Losing a pregnancy or infant may very well be the second, third or more child in a family’s life. You may have children who knew that you were pregnant and were enthusiastically anticipating the arrival of this new baby into the family.
Explaining to children what happened and how you are feeling can be challenging and complex. Depending on the type of loss and the age of your children will affect how
much information you will share. There could be many details that are beyond a child’s ability to comprehend.
It is recommended by Child Life experts and child psychologists that children be told the truth – that there was a loss – in words that they can understand and integrate into their lives. If you tell a child that “the baby is in heaven” – they may be confused since their concept of heaven is probably not well formulated. They may conjure up their own images which could lead to misunderstandings, fears and nightmares.
You may want to explain the concept of death by talking about an experience that your child can relate to: perhaps a pet has died, a grandparent, or even the leaves on the trees.

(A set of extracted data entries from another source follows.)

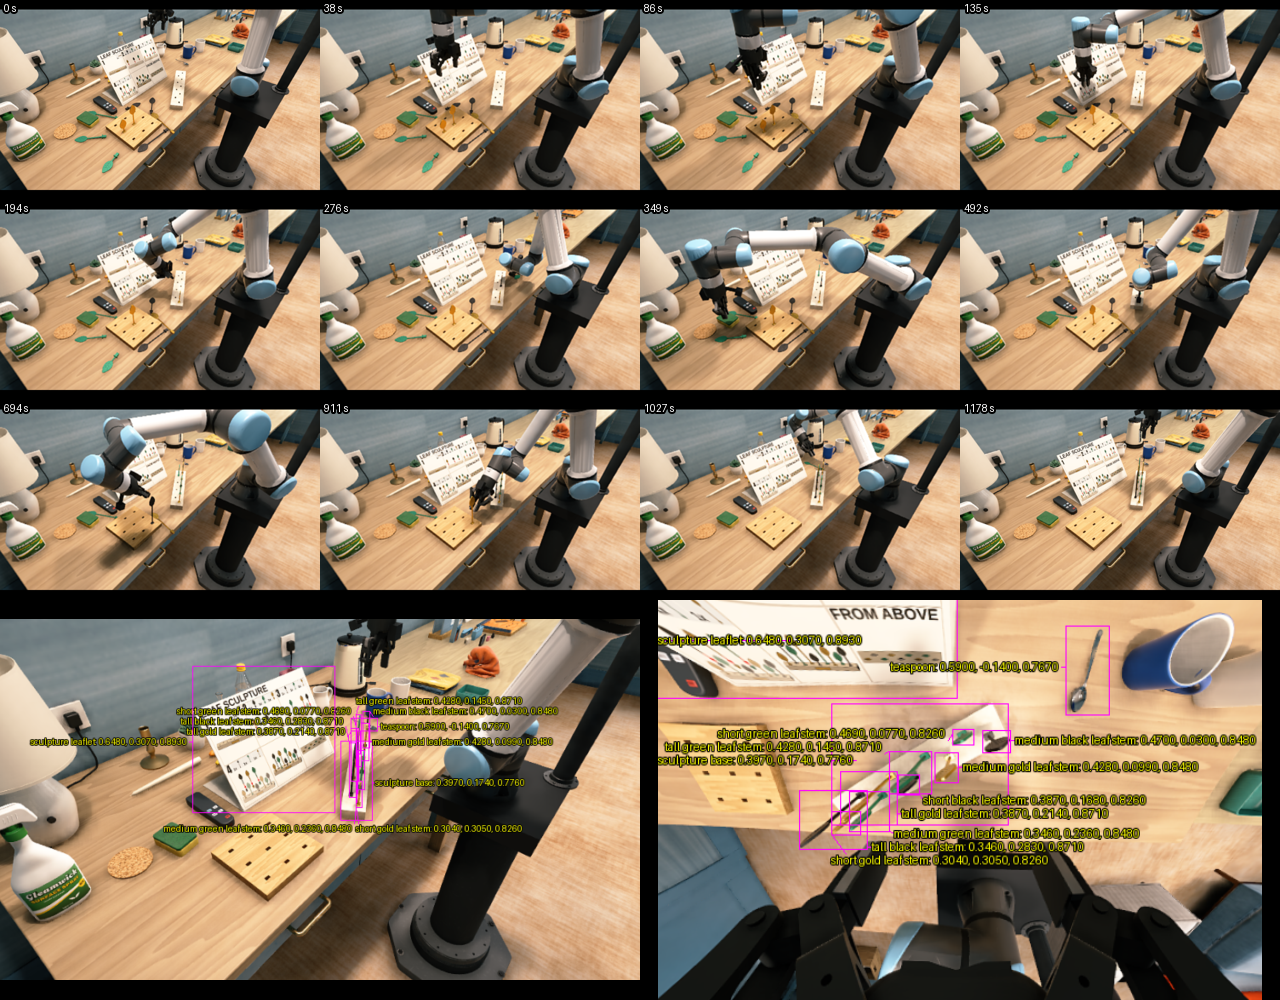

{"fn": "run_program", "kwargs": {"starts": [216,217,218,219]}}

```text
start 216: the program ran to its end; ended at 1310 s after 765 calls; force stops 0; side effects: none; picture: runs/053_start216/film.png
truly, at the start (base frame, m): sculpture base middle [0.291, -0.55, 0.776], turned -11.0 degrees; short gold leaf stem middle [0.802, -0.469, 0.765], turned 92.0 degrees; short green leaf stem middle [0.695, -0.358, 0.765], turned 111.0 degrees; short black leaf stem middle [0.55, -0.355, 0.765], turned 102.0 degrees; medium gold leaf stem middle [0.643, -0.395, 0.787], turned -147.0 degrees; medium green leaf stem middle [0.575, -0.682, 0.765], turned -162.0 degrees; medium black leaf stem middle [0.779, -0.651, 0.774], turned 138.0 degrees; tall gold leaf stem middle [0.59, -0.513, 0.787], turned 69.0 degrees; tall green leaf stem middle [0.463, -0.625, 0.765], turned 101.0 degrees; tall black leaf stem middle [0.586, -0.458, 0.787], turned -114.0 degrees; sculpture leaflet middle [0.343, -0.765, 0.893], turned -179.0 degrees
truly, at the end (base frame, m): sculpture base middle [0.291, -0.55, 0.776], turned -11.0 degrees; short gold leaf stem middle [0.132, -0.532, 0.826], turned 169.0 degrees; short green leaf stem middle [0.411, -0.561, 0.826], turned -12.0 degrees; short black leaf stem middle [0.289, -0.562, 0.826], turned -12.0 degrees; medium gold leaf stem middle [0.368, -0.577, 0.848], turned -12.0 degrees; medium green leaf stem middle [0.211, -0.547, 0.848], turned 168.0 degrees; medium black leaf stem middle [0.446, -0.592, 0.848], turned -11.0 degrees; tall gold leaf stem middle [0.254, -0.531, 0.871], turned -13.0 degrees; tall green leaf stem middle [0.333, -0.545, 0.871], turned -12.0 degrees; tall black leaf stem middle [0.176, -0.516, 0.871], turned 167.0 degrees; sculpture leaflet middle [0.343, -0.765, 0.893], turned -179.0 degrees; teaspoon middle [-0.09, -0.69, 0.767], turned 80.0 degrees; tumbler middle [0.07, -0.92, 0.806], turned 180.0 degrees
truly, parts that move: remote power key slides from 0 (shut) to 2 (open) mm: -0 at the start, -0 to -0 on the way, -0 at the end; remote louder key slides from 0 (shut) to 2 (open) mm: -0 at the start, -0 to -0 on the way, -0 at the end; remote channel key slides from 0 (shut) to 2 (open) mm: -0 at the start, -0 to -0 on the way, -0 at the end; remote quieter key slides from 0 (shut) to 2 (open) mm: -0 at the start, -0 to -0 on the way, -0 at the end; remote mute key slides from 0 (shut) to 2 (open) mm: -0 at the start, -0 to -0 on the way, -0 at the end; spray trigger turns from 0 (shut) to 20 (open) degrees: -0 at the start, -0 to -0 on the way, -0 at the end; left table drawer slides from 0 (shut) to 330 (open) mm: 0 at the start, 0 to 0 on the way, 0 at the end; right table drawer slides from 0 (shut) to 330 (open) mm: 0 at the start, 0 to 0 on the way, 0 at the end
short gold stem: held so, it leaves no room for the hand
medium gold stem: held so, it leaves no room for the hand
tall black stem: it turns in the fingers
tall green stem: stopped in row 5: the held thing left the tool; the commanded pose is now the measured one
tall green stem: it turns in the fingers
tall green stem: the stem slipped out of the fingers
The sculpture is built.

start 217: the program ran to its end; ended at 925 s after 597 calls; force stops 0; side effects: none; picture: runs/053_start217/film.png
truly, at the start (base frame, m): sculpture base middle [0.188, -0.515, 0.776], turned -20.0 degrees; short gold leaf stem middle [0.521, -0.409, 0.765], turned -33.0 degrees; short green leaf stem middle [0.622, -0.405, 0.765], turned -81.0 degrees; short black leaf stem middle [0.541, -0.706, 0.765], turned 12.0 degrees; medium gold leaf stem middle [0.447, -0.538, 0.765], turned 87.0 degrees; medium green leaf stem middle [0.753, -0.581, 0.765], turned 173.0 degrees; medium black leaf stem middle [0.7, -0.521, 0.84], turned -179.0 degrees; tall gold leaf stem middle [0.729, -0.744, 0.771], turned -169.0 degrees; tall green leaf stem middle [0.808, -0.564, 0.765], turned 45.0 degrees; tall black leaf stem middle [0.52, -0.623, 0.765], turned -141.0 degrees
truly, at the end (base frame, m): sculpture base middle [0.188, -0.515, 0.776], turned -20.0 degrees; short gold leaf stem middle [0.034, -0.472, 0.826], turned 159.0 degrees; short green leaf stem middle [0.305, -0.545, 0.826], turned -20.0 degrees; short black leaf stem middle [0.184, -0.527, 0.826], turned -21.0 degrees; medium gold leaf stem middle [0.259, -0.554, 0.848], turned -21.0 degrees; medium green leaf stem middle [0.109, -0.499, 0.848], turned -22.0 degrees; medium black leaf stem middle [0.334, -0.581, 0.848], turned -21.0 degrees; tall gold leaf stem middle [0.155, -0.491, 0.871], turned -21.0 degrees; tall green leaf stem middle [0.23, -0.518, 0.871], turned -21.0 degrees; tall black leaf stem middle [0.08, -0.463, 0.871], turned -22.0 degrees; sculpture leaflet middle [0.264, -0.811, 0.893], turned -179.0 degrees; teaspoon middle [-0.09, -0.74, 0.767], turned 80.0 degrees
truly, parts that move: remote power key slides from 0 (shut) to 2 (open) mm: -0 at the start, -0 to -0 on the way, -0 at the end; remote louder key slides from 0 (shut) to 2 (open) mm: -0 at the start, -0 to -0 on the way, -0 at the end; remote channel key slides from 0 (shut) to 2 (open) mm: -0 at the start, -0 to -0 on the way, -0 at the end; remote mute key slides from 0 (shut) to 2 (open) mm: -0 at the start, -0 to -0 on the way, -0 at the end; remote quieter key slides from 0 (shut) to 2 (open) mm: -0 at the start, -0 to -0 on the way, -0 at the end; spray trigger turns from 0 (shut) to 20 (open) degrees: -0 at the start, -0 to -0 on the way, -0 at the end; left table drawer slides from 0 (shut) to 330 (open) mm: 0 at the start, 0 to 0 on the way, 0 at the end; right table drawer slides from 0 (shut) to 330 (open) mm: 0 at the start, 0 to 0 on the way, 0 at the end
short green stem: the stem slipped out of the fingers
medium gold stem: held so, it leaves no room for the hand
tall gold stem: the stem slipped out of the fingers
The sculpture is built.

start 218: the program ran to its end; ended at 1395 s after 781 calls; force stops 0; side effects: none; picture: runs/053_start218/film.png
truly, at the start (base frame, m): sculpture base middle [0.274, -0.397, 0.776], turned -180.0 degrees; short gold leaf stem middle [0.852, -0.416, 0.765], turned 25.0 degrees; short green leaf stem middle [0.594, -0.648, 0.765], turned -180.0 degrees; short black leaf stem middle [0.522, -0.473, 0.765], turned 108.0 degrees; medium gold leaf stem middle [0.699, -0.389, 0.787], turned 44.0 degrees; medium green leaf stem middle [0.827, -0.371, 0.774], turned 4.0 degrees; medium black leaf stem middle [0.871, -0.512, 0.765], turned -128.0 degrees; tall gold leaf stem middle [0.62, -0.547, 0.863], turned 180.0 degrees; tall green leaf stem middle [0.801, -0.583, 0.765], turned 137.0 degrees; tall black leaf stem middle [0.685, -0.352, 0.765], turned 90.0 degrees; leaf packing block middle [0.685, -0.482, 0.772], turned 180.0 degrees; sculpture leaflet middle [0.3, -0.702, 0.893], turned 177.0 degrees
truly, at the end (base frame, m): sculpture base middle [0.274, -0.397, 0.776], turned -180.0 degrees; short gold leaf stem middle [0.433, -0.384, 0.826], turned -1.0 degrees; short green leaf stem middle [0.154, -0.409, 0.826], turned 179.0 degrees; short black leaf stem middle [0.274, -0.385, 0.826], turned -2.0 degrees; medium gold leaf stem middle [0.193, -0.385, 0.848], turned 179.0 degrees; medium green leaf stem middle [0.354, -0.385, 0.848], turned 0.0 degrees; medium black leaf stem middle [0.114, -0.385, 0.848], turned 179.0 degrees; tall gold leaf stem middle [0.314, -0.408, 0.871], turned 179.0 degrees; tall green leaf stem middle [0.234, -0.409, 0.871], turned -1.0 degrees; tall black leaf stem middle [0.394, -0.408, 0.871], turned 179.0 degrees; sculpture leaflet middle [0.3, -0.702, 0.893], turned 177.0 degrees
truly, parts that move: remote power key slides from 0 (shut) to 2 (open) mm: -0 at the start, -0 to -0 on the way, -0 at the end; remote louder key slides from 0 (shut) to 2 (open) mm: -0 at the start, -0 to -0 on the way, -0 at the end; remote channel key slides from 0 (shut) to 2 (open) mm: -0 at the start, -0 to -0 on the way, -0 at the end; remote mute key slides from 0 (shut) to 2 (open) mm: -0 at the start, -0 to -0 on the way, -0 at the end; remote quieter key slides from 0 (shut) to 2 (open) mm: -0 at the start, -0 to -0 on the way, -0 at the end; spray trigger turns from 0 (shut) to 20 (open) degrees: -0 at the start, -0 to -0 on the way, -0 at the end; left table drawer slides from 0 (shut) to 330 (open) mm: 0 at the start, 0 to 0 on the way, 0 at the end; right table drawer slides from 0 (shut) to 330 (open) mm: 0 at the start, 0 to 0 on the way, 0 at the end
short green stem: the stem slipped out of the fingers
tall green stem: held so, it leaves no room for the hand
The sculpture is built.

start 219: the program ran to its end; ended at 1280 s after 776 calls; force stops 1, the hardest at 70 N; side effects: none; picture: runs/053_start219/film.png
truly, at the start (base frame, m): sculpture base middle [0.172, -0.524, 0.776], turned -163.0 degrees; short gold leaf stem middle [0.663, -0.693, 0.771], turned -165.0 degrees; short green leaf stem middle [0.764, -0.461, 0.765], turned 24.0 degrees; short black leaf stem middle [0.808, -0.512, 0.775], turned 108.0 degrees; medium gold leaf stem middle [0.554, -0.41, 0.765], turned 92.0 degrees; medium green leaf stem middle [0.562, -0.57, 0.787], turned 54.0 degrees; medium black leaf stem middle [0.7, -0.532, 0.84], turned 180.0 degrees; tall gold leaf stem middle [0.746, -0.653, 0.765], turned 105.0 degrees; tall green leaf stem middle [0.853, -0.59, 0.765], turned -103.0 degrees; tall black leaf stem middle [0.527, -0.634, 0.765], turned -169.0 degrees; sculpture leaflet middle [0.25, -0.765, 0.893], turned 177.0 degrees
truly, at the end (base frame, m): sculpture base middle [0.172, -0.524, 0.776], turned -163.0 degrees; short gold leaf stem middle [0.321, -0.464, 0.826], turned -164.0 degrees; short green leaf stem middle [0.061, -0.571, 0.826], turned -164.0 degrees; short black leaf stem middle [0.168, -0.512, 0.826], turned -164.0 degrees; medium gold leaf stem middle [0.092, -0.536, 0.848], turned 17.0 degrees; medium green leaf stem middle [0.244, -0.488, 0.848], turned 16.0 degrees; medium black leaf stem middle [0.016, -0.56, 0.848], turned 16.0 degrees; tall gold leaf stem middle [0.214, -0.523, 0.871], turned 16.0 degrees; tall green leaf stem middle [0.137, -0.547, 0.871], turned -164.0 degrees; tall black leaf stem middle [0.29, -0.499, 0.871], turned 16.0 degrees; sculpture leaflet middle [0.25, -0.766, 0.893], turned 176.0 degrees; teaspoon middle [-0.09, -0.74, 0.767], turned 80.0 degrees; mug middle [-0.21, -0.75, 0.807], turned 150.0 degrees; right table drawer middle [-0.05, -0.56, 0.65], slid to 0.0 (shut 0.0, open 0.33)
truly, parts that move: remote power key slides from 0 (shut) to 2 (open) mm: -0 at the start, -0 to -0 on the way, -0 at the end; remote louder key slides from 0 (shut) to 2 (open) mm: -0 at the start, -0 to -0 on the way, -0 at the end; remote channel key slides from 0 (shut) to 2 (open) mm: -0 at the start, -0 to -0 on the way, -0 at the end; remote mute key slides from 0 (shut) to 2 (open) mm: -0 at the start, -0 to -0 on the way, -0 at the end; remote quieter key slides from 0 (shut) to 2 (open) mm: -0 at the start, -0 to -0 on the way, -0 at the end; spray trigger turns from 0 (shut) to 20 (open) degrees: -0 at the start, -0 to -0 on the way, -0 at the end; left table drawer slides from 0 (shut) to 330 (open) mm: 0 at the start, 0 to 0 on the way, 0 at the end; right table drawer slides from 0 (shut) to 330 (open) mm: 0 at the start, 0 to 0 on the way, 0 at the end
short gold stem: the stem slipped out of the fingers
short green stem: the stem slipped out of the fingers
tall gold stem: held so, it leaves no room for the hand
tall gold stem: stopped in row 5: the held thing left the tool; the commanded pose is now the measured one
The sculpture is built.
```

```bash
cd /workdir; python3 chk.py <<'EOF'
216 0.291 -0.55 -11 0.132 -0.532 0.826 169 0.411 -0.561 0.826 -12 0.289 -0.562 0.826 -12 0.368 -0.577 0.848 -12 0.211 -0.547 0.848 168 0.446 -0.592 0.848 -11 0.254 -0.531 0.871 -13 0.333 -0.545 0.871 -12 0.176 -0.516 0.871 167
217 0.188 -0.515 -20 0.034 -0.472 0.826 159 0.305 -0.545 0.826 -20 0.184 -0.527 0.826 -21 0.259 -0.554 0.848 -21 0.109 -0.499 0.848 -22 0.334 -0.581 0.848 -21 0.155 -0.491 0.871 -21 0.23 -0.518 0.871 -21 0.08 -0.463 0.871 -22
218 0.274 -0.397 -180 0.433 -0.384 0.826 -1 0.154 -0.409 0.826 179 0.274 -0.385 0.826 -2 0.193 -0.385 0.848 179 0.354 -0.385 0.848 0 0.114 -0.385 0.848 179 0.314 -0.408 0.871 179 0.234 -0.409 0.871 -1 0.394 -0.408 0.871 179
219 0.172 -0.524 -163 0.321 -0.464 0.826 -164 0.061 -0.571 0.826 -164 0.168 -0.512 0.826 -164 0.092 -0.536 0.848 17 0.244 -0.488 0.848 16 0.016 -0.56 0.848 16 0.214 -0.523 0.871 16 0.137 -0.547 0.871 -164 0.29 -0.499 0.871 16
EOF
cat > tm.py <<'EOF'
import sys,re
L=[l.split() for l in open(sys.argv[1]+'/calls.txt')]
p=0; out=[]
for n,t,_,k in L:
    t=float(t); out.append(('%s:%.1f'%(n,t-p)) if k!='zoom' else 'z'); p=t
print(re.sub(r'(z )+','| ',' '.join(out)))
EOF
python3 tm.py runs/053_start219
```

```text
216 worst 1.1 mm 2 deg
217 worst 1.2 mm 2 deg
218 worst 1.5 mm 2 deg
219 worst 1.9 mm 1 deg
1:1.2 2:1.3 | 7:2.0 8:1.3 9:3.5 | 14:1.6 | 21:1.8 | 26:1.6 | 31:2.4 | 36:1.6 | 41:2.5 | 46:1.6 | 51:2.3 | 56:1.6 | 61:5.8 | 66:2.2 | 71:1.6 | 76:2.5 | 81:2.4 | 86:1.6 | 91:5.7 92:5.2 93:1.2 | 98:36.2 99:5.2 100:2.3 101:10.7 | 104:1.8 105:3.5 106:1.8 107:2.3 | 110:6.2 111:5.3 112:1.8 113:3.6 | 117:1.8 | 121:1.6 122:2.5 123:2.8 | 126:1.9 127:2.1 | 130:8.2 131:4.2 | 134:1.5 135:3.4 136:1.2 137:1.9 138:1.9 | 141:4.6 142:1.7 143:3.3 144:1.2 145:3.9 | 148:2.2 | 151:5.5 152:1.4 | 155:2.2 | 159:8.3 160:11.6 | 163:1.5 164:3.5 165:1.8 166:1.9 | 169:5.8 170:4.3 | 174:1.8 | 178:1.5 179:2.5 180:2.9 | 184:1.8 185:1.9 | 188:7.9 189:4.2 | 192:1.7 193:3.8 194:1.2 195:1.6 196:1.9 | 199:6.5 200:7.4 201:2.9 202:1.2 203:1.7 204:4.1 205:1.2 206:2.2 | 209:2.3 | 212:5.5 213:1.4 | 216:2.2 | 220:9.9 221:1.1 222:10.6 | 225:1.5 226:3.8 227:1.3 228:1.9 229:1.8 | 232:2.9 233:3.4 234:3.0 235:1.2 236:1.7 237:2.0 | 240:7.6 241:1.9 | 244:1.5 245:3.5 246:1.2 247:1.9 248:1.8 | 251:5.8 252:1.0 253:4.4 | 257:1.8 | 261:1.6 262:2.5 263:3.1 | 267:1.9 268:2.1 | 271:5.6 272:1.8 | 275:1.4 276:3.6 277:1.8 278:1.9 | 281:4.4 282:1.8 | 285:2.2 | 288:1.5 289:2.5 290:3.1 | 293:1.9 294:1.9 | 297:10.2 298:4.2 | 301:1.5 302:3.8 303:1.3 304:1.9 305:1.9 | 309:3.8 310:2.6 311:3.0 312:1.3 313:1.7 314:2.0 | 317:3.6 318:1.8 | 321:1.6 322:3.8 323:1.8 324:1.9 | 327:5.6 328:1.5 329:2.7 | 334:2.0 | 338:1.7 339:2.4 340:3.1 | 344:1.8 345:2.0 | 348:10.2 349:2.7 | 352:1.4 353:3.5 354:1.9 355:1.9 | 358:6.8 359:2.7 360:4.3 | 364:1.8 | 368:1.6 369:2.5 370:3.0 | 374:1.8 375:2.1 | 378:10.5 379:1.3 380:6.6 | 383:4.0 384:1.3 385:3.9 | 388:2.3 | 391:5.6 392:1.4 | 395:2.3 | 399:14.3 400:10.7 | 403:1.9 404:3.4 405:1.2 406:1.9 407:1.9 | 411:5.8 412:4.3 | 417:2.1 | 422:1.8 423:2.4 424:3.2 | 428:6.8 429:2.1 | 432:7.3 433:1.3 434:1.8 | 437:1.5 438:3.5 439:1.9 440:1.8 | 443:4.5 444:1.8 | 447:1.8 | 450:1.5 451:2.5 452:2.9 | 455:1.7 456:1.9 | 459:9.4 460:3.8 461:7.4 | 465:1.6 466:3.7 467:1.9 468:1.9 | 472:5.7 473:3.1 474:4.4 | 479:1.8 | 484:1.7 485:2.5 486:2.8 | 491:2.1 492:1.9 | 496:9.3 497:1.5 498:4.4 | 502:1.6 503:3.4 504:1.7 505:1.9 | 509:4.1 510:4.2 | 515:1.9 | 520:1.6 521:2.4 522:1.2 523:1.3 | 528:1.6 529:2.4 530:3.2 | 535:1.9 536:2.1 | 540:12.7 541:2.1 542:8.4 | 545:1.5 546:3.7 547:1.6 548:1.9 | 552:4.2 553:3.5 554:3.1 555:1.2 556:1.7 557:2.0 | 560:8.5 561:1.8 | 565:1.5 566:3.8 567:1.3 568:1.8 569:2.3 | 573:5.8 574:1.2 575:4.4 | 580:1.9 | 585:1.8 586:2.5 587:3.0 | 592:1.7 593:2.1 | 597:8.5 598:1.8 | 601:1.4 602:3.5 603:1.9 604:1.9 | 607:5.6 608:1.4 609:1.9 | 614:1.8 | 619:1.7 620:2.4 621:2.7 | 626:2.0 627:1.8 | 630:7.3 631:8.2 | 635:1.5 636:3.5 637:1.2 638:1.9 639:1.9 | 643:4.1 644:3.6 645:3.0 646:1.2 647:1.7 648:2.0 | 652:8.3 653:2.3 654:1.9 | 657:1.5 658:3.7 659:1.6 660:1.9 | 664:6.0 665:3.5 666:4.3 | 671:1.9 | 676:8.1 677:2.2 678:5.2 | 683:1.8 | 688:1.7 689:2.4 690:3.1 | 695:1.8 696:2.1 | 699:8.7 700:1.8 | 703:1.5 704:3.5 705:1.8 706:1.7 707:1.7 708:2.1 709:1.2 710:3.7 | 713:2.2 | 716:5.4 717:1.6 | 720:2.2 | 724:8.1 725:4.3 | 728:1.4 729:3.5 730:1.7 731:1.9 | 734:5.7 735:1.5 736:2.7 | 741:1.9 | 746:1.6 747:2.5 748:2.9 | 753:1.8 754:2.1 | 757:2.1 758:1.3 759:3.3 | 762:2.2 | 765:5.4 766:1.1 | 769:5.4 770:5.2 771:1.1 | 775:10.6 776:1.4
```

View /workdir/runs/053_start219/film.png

Whatever you choose to use, it is best to be concrete.
It is okay to show your emotions and for your child/ren to see you sad. This is natural. It is also natural for them to be sad as well. It is a very sad family event. We are always looking to shield our children from “bad” or “sad” things but the truth is always better. Your children will sense that something is different or amiss. They will sense your sadness. Some parents think they can hide their feelings as a way to protect their children from reality. What may happen in these cases is that children will start to fantasize about “what is making Mommy sad” or “what happened to the baby in her stomach”. Some children may blame themselves since they may have not been so happy about the new addition to their family’s life. Some children may develop deep fears about going to the doctor or hospital because “such bad things happened to their Mommy and/or sibling there.” As difficult as it seems to do, it is ultimately better to address these issues honestly at the time of the loss. You may think your child is too young to understand but children are very perceptive and they will notice changes in the family, in the plans and in your mood.
There is some very good material for how to talk to children about perinatal loss. You can search for this on the Internet or find some books in the library where you can read a story to your child that will help you to find the right words to say.